Operating 20 miles on a half-mile-long bridge, working up stairs in random workplace buildings, pulling SUV tires — that is the work ingrained in Becker’s legs and thoughts on the beginning line of Badwater. He didn’t break the report accidentally.

Bob Becker - 2025 Badwater 135 Mile - Towne Pass

Bob Becker on the climb as much as Towne Cross throughout the 2025 Badwater 135 Mile. Photograph: Arnold Begay

Executing the Plan

However first he needed to run, after all, and a calf challenge simply three miles into the race was his first shock. “And that really stayed with me the entire time,” Becker mentioned. “In order that was one thing that precipitated just a little little bit of concern, however, you realize, I labored by way of it, shook it out, and was in a position to maintain my race plan.”

His race plan was to stroll the steep uphills, run the downhills, and do a run-walk sequence on the flat sections. “That’s what I do. That’s how I prepare. As a result of I determine in a race like this, I’m not going to run any greater than half the race,” he mentioned. “And I’d moderately begin originally to combine it up moderately than doing a loss of life march on the finish.”

Greater than as soon as, Becker credited his crew — Smith-Batchen, Marshall Ulrich, Heather Ulrich, and Will Litwin — for serving to him by way of the race and showering him with powerful love when he wanted it. “They bought me to the end line,” he mentioned.

By the point he bought to Lone Pine, the penultimate checkpoint about 123 miles in, he knew he would do it. “All I needed to do,” he mentioned, “was rise up that hill.” Becker bought up the hill — his unassuming identify for the 13-mile climb as much as the Mount Whitney trailhead with greater than 4,500 toes of elevation acquire — and made historical past. At 80 years younger, he had completed it.

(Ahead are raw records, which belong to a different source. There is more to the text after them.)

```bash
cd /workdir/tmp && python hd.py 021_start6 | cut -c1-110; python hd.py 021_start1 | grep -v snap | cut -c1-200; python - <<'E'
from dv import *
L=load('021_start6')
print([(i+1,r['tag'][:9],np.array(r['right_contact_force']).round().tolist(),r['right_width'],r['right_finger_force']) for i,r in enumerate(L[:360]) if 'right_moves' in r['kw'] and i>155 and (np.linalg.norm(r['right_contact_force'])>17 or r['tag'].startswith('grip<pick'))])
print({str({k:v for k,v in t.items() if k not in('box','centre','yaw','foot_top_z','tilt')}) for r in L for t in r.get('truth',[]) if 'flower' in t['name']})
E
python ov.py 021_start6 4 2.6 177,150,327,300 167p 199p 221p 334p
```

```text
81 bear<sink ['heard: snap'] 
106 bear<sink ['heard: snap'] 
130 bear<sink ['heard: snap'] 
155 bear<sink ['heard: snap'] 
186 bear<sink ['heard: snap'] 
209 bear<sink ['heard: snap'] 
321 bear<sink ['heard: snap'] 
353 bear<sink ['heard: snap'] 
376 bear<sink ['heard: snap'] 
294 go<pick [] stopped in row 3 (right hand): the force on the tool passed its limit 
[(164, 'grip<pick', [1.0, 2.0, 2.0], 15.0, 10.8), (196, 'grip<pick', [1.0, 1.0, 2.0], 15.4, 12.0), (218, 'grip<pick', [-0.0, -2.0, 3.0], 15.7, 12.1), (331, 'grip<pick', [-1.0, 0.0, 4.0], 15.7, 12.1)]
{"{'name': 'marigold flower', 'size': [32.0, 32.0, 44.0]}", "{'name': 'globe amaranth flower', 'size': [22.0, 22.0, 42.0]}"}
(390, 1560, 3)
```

Bob Becker - 2025 Badwater 135 Mile - Stovepipe Wells

Bob Becker close to Stovepipe Wells on the 2025 Badwater 135 Mile. Photograph: Arnold Begay

Reflections

Per week later, he mirrored on what it meant. “The very fact is, I’m older, so I’m not as quick as I was. I can’t bomb a downhill path race anymore. I simply don’t have that confidence,” Becker mentioned. “And so I’ve to select my races rigorously. I’ve to make sure that I’m being life like in regards to the cutoffs and the situations of the race. However in any other case, the truth that I’m the oldest man is sort of secondary.”

Badwater, he mentioned, was the one race the place his main goal was breaking the oldest finisher report. “And I had my eye on it for a very long time,” Becker mentioned. “And so, it was very satisfying to lastly be capable to do this.”